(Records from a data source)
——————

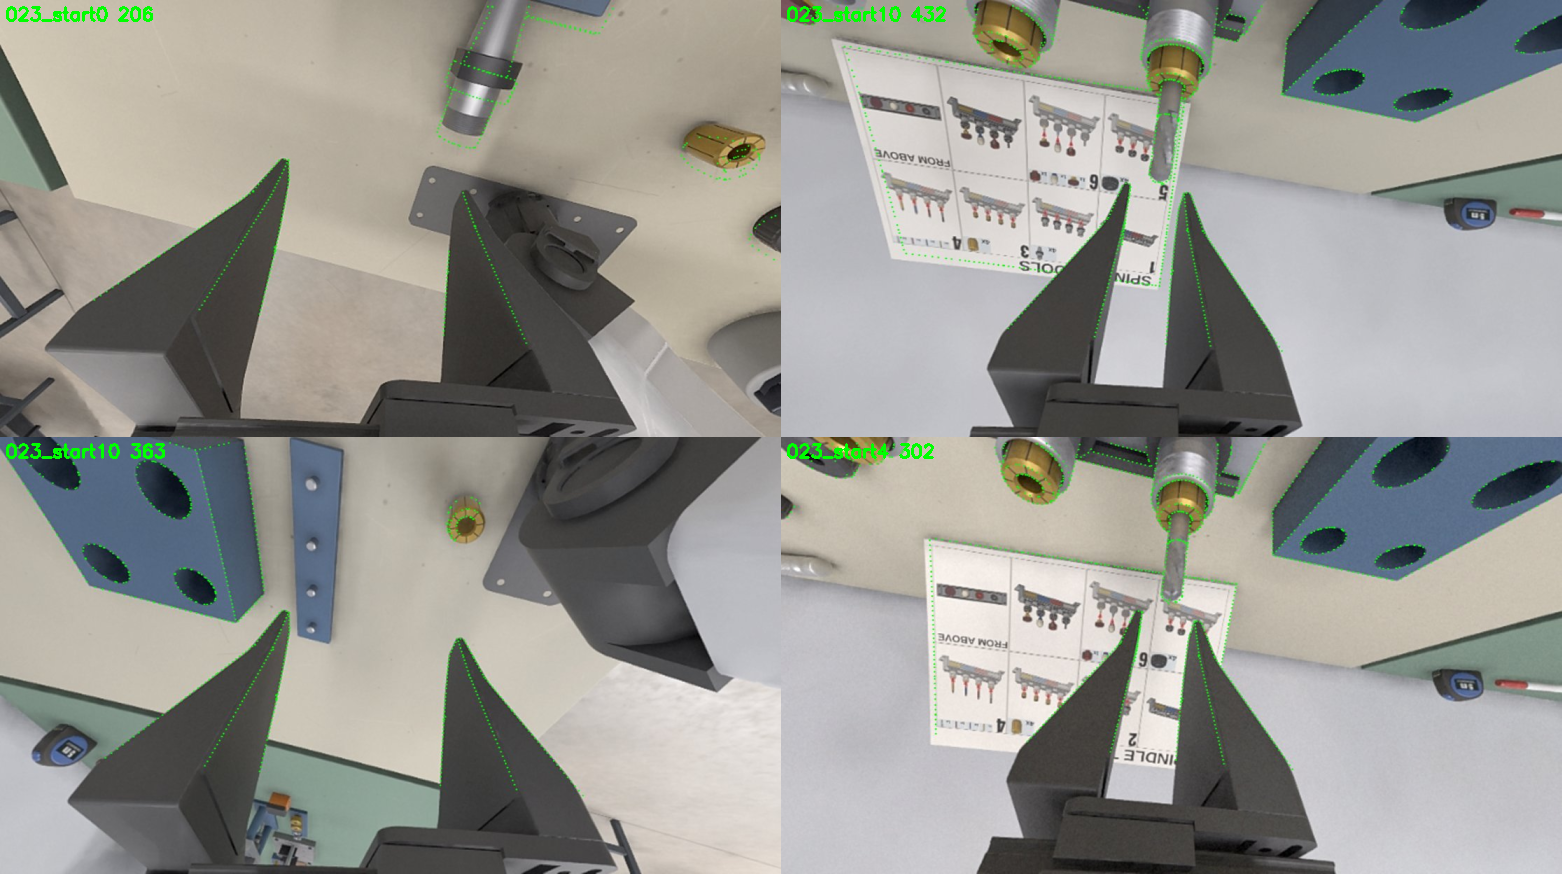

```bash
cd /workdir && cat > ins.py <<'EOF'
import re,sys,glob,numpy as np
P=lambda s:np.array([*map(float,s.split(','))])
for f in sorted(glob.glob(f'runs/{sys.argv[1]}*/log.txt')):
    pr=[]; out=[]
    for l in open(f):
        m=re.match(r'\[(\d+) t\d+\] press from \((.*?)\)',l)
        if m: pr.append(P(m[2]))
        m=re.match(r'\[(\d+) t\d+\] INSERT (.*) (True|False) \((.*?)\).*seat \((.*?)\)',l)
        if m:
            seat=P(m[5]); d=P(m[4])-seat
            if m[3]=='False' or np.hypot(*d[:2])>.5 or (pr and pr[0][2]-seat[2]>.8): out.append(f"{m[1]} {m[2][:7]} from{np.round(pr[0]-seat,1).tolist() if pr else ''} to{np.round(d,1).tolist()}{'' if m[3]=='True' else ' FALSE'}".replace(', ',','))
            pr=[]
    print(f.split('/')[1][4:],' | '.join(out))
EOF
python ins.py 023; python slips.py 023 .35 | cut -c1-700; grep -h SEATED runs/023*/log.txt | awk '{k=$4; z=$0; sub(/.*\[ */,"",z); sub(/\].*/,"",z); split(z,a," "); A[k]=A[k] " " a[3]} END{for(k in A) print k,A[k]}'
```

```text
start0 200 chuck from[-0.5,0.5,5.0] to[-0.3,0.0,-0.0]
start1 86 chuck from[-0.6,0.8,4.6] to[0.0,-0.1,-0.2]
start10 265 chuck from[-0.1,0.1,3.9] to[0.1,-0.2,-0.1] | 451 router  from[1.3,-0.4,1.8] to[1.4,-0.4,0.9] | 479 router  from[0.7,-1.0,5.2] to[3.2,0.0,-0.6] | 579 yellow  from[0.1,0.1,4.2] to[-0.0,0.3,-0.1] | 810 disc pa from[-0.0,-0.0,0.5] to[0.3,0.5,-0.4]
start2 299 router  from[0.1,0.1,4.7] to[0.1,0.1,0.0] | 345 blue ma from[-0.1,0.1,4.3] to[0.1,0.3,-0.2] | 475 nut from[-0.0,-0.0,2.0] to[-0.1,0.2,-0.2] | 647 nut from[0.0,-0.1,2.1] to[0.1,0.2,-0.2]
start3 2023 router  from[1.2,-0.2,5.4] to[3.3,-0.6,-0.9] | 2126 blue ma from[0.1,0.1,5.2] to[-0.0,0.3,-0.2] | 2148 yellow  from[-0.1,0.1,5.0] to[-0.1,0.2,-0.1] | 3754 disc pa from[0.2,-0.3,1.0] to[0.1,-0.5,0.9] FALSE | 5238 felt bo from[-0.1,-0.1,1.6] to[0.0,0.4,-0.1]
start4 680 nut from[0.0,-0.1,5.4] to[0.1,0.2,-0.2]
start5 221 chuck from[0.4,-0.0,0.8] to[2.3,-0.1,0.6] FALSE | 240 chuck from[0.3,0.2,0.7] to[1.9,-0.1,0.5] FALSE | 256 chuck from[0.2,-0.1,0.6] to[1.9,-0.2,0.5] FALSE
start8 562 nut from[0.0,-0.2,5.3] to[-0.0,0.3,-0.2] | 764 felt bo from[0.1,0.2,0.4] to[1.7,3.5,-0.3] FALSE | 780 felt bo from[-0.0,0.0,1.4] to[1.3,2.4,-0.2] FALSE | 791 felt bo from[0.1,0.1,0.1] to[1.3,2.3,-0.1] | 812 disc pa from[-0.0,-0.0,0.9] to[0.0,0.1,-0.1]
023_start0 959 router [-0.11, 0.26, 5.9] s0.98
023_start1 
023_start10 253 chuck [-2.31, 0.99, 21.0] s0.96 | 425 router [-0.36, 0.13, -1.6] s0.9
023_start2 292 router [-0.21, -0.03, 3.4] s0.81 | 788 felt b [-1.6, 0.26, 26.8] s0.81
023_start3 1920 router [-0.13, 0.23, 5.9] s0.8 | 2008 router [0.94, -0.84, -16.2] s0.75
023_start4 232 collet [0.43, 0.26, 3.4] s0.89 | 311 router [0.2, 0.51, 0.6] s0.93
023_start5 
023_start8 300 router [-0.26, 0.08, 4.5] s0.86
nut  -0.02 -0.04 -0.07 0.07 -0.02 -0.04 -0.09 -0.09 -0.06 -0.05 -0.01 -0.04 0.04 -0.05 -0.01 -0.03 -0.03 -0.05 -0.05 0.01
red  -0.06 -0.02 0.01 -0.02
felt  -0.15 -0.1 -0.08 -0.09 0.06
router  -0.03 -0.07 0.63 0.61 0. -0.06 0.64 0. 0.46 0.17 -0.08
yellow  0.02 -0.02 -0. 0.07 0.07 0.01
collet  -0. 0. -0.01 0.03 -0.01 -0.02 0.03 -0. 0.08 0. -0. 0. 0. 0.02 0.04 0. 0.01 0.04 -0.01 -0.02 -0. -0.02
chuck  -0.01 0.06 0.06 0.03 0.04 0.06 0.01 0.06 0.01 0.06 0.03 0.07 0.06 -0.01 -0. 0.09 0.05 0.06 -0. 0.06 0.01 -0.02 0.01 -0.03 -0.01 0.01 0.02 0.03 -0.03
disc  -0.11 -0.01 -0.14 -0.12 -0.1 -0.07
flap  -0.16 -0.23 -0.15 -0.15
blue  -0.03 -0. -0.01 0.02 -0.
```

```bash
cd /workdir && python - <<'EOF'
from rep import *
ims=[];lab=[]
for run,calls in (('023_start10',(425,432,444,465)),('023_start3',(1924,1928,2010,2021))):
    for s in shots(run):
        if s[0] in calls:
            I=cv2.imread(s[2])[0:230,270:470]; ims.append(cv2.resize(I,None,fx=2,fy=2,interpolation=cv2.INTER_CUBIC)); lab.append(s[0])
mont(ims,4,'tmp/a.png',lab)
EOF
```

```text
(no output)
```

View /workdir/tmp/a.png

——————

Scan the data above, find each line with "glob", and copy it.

import re,sys,glob,numpy as np
for f in sorted(glob.glob(f'runs/{sys.argv[1]}*/log.txt')):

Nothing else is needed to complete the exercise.